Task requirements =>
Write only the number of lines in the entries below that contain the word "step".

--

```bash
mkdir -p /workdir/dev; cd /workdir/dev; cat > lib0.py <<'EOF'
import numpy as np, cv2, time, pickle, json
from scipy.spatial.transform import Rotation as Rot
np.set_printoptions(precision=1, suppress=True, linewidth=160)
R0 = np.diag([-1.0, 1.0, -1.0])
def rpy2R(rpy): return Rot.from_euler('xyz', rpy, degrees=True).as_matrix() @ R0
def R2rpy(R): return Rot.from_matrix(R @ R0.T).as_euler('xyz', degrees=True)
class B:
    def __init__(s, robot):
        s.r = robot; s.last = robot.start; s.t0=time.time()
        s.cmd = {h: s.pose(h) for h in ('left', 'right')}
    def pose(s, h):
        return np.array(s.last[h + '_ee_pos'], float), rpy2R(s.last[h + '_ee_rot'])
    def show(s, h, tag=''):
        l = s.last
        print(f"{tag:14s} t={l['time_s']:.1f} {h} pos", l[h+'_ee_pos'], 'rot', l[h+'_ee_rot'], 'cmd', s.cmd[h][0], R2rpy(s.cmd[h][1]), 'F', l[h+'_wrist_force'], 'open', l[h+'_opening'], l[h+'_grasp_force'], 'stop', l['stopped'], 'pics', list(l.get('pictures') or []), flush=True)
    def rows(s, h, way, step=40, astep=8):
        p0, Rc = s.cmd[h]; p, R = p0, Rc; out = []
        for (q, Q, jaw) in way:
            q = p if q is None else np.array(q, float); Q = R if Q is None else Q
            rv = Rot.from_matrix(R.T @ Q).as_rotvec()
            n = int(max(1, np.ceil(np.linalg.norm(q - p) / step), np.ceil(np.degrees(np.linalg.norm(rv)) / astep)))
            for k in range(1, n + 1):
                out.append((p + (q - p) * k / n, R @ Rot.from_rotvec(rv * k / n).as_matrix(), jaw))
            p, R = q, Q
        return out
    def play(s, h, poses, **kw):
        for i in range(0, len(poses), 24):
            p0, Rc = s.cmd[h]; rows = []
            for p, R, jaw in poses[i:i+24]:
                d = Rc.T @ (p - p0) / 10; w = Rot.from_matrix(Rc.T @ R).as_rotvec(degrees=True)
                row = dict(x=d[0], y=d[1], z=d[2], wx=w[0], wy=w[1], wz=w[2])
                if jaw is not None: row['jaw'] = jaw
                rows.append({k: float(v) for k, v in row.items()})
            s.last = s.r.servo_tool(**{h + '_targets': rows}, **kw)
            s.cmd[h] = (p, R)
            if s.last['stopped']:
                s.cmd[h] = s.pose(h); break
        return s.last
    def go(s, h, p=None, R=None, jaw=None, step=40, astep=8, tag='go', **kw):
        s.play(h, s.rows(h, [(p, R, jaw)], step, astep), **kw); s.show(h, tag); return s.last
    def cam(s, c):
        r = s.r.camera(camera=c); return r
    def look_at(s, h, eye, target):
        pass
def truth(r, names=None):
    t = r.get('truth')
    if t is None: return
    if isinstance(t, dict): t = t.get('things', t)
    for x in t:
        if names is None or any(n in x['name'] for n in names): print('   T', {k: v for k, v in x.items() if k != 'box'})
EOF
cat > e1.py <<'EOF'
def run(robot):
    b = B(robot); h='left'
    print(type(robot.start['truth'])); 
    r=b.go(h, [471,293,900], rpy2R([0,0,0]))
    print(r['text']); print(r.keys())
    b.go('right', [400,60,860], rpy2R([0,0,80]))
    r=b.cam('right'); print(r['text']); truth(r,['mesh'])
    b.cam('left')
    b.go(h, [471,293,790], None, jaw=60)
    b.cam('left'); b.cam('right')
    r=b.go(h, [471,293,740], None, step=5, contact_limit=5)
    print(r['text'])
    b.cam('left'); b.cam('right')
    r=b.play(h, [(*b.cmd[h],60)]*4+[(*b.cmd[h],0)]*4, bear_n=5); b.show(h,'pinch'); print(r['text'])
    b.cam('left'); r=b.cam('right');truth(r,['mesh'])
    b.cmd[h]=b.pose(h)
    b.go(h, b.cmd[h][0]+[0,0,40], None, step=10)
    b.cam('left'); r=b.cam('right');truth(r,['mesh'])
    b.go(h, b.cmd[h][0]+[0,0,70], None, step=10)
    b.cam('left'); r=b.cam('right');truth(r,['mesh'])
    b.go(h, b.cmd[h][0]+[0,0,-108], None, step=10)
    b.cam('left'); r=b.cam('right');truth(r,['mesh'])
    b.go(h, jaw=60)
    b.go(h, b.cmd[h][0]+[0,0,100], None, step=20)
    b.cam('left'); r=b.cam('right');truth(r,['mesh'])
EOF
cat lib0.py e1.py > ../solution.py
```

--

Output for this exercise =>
9